Otomotif

Bos Besar Toyota Minta Maaf Setelah Tersandung Rentetan Skandal Manipulasi

Gragehotels.co.id – Bos besar Toyota, Akio Toyoda membungkukan badan di dalam hadapan umum untuk memohonkan maaf. 

Toyoda sendiri telah jarang tampil pada masyarakat pasca mengundurkan diri sebagai pimpinan Toyota pada tahun lalu pasca 14 tahun menjabat. Dirinya terpaksa turun secara langsung pasca Toyota berkali-kali terbukti melakukan kecurangan.

“Kami sungguh minta maaf sebab telah dilakukan menghasilkan konsumen khawatir lalu cemas melawan kumpulan skandal yang tersebut sudah pernah terjadi,” kata Toyoda di jumpa pers di tempat Nagoya, Jepang, disitir Rabu (31/1/2024).

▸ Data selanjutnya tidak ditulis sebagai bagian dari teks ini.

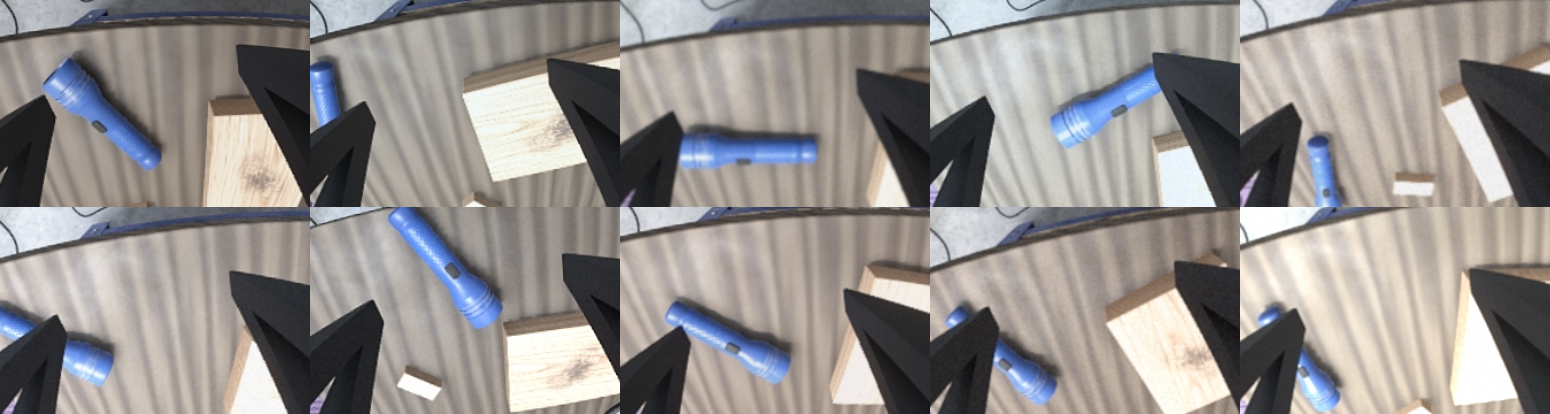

Manipulasi data itu, lanjut Toyoda, merupakan permasalahan yang sangat kritis lalu telah dilakukan mengkhianati kepercayaan konsumen kemudian mengguncang fundasi sistem sertifikasi kendaraan.

Serangkaian skandal itu melibatkan anak usaha Toyota yakni Hino Motors Ltd, Daihatsu Motor Co, juga Toyota Industries Corp.

Pada 2022, Hino terbukti melakukan memanipulasi data uji emisi mesinnya. Pihak Hino mengungkapkan kesalahan ini terjadi pada salah satu pabrik Hino di dalam Jepang, di area mana pabrik yang disebutkan menjalankan rangkaian tes mesin. 

Pada salah satu bagian mesin, sistem pembuangannya diganti selama masa pengujian agar lolos uji emisi.

Sedangkan Daihatsu yang dimaksud juga berada pada bawah naungan Grup Toyota mengumumkan adanya manipulasi ketika uji tabrak pada model Perodua Axia juga Yaris Ativ. 

Menyusul setelahnya ditemukan juga manipulasi uji tabrkan pada Toyota Raize serta Daihatsu Rocky di tempat Jepang.

Desember 2023, Daihatsu kembali mengumumkan adanya penyimpangan prosedur pada pengujian mobilnya. Dari hasil investigasi yang dimaksud ditemukan ada penyimpangan di 174 item di 25 kategori pengujian. 

Membuka 2024, Toyota juga mengumumkan adanya manipulasi pada waktu tes mesin diesel. Penyelidikan menemukan bahwa kejanggalan terjadi selama pengujian output horsepower untuk sertifikasi tiga model mesin diesel. 

Selama pengujian sertifikasi, kinerja output horsepower mesin diesel Toyota diukur menggunakan ECU dengan perangkat lunak yang digunakan berbeda dari yang digunakan digunakan untuk produksi massal.